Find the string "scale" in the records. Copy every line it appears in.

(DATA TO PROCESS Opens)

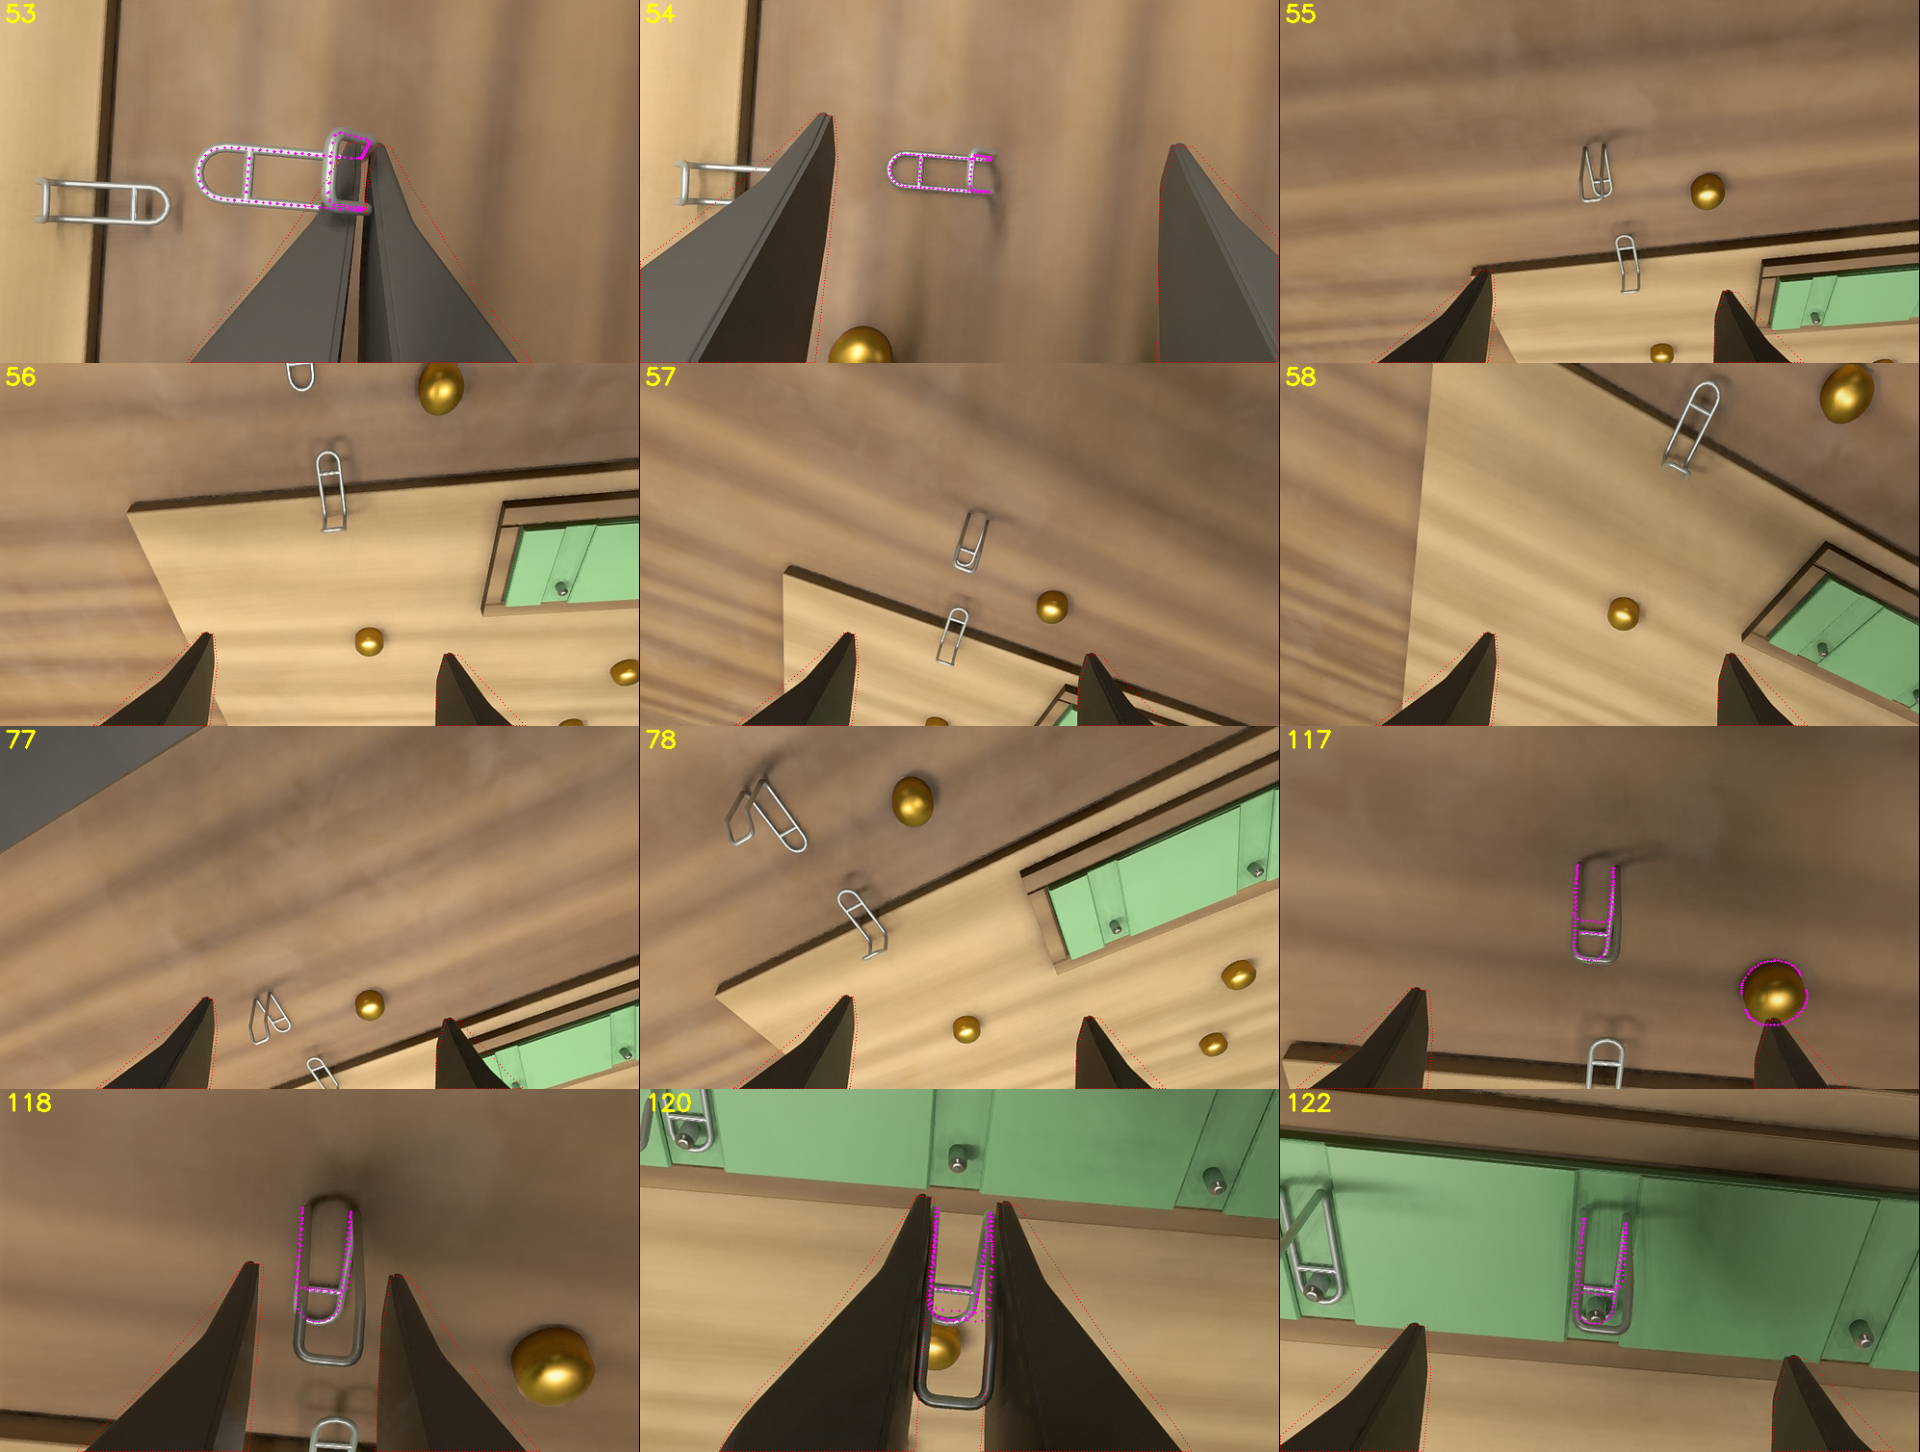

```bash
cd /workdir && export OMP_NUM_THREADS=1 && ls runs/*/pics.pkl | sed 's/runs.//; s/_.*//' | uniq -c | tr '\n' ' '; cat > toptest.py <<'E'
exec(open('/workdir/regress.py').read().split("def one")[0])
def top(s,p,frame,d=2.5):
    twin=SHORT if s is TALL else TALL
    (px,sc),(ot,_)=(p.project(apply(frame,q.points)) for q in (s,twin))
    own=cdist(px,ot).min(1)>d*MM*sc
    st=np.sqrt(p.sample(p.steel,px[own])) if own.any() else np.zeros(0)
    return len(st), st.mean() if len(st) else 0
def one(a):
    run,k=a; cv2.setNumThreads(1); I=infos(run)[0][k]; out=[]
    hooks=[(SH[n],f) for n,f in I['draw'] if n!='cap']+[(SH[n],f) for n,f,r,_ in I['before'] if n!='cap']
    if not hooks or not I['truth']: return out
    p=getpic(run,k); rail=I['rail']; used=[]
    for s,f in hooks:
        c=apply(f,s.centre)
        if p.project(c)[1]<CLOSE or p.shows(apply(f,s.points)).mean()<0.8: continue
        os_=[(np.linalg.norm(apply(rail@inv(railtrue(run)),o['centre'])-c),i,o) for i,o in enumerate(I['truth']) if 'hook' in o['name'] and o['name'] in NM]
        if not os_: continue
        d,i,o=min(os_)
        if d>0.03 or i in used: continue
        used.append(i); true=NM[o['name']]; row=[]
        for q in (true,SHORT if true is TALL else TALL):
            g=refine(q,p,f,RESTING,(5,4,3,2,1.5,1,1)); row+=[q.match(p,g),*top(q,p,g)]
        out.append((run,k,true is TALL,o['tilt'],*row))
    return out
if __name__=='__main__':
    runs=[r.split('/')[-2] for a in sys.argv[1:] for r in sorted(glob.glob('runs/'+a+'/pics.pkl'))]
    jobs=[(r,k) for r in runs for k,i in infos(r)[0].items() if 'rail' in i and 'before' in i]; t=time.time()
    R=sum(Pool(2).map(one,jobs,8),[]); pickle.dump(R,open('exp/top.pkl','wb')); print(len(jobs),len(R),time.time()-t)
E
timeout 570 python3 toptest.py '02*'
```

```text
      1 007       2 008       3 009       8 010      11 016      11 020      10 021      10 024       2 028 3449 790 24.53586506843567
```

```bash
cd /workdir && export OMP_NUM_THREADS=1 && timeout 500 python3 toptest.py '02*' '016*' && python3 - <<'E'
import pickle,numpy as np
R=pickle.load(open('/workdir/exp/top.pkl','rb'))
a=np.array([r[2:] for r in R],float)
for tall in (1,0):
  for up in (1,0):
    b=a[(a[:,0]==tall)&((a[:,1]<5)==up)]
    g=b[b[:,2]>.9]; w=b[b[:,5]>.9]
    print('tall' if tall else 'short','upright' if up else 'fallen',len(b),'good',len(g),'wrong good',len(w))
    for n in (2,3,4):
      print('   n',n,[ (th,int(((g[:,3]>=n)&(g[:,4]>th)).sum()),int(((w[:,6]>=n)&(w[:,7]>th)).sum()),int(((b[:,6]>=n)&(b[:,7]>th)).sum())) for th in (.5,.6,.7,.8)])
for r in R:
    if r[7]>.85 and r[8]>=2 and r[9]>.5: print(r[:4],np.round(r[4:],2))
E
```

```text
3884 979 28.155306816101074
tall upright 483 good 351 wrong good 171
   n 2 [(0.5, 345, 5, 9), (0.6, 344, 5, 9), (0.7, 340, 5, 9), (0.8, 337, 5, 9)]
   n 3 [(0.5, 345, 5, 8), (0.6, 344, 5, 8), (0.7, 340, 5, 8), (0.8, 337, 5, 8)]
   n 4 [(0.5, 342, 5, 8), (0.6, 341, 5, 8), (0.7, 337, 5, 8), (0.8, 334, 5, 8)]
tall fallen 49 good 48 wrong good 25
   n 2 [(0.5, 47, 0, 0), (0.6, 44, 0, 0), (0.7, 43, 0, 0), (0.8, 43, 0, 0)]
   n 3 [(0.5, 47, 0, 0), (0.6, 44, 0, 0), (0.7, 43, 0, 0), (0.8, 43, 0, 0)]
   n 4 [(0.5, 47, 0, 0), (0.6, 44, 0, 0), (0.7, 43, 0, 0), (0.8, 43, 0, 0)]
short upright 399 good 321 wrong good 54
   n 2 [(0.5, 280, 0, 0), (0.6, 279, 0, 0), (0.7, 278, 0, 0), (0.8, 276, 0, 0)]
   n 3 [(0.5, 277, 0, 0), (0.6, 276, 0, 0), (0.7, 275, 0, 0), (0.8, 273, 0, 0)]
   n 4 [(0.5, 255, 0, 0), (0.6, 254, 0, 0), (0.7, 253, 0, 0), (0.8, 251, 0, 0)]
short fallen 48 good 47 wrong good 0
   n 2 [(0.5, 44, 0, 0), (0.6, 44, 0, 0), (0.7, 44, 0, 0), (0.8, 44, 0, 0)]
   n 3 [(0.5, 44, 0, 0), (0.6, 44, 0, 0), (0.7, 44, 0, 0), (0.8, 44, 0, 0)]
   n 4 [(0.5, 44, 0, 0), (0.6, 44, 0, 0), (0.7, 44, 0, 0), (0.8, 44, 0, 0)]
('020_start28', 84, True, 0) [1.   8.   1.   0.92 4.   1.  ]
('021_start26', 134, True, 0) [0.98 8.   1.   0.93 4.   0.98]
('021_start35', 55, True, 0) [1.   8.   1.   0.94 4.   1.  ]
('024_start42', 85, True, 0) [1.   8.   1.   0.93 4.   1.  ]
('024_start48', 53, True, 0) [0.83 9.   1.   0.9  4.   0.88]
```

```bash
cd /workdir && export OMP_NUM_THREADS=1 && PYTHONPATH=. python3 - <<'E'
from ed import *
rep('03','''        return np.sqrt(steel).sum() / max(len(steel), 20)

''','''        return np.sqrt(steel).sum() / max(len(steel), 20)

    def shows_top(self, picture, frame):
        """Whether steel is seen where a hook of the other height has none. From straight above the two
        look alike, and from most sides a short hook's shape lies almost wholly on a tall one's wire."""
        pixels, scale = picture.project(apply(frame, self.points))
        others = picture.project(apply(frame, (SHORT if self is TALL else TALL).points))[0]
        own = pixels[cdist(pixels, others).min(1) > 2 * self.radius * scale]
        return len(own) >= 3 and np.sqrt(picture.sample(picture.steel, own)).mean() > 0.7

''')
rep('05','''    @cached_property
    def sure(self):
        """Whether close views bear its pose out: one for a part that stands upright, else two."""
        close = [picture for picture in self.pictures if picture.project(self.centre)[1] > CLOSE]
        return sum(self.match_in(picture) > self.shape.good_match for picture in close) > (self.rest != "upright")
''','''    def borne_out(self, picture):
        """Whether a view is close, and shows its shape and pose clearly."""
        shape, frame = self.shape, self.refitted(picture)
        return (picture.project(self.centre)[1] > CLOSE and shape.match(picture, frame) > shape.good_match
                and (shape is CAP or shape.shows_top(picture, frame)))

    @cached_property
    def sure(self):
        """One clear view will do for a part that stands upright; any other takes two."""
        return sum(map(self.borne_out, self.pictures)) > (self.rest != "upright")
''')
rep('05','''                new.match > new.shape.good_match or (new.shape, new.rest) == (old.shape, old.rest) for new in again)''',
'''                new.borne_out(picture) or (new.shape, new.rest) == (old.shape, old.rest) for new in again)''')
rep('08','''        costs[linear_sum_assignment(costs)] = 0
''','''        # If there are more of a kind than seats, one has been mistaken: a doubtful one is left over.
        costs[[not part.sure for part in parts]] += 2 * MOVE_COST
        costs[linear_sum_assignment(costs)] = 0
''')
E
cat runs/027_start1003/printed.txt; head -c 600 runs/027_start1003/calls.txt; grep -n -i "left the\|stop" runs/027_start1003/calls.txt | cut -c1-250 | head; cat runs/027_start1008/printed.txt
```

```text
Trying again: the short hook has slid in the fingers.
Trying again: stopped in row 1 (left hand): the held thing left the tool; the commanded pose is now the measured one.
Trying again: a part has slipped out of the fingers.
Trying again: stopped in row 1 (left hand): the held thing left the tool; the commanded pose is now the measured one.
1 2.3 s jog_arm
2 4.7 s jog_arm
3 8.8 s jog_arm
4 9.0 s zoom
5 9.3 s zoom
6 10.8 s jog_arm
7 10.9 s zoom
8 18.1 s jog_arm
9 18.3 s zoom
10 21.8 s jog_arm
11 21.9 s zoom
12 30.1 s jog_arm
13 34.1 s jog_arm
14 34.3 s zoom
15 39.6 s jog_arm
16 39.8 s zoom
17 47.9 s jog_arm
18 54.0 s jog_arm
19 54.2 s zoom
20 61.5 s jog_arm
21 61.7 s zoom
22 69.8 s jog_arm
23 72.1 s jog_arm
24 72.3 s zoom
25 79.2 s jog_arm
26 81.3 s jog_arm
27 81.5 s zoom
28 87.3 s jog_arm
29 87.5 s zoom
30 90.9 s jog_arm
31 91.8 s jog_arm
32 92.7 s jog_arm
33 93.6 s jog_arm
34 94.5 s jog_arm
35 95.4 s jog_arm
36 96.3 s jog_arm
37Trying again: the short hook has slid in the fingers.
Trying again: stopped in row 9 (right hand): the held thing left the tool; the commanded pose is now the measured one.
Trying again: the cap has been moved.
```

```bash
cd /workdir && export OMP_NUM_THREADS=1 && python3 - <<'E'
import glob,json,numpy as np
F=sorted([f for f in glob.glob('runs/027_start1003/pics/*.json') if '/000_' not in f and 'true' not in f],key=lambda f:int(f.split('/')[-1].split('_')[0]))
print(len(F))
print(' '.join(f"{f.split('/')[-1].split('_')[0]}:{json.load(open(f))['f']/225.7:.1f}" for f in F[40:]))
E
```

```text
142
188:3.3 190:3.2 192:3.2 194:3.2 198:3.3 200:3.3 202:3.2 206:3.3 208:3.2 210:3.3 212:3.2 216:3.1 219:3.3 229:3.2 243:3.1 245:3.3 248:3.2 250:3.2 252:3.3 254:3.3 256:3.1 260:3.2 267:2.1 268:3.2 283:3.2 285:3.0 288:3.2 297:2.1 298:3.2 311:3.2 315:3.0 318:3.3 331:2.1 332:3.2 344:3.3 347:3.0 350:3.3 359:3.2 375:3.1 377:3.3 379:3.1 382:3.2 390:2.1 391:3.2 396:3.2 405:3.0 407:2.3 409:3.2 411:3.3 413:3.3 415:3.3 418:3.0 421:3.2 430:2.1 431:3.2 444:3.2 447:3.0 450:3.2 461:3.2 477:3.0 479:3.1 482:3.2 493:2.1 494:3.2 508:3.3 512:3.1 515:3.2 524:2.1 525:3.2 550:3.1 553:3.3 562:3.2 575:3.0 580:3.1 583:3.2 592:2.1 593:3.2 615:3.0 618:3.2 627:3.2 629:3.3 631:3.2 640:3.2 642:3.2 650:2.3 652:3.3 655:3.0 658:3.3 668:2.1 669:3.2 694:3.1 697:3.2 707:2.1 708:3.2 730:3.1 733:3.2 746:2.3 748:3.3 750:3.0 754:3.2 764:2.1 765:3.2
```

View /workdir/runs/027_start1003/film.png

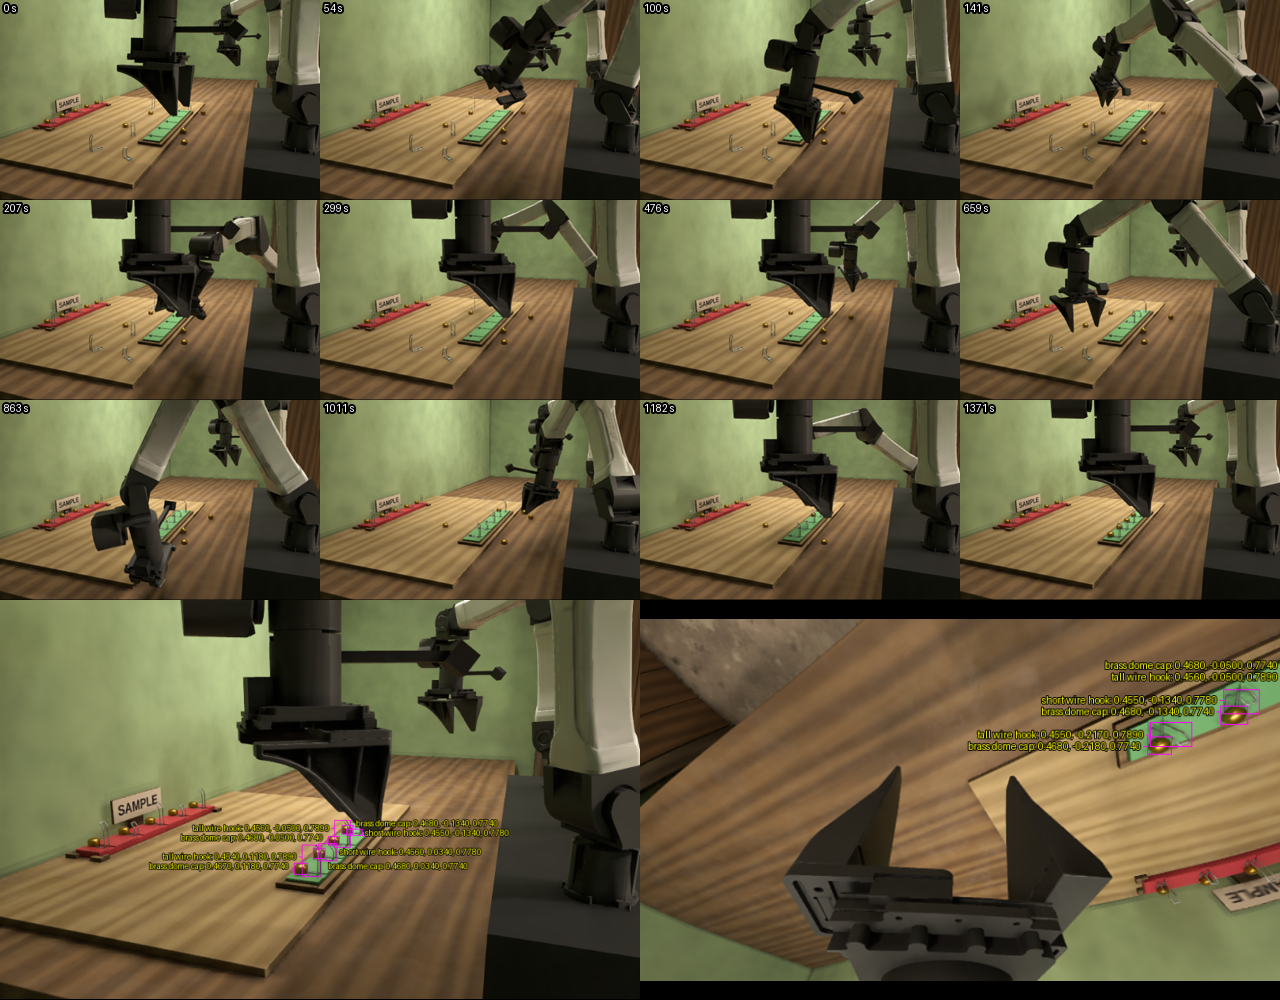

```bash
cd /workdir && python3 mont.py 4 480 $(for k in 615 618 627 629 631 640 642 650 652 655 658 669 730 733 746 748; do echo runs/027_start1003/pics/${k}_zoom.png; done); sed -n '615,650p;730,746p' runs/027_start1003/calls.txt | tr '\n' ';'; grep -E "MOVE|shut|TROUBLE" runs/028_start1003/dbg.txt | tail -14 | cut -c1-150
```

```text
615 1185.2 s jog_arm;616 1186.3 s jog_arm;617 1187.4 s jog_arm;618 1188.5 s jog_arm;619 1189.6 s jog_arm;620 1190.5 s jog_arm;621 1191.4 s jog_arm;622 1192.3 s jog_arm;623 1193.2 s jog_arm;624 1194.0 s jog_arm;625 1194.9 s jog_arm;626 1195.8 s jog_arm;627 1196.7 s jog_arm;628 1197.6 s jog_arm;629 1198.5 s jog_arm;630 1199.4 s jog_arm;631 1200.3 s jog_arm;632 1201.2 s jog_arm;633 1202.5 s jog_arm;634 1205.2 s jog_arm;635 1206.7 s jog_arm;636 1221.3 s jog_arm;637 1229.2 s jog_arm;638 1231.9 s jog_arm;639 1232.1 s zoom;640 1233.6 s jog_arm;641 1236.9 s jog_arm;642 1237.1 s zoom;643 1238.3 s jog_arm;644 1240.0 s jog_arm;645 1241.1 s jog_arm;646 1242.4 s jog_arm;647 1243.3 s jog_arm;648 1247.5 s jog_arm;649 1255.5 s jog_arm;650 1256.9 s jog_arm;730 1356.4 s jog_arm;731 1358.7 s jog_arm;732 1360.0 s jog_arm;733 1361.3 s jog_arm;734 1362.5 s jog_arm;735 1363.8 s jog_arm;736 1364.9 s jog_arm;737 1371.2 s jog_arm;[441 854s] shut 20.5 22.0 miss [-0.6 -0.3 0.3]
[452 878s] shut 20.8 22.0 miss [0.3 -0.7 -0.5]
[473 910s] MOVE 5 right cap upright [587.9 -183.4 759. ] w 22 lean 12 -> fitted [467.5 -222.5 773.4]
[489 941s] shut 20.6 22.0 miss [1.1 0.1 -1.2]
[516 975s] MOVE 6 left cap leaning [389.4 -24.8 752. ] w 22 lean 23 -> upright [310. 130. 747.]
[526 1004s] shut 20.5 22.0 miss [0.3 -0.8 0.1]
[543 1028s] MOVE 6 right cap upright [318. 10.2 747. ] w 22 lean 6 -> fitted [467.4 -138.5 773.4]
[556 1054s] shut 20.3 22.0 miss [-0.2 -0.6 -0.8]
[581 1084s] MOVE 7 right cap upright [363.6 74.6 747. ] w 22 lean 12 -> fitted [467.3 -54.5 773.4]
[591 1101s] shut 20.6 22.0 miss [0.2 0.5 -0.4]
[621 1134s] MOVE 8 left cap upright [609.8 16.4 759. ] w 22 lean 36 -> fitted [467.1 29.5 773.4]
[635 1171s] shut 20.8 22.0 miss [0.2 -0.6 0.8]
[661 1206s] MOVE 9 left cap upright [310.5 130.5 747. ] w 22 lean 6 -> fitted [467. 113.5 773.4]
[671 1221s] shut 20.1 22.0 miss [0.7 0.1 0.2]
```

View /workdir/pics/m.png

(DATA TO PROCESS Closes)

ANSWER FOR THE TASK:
        pixels, scale = picture.project(apply(frame, self.points))
        own = pixels[cdist(pixels, others).min(1) > 2 * self.radius * scale]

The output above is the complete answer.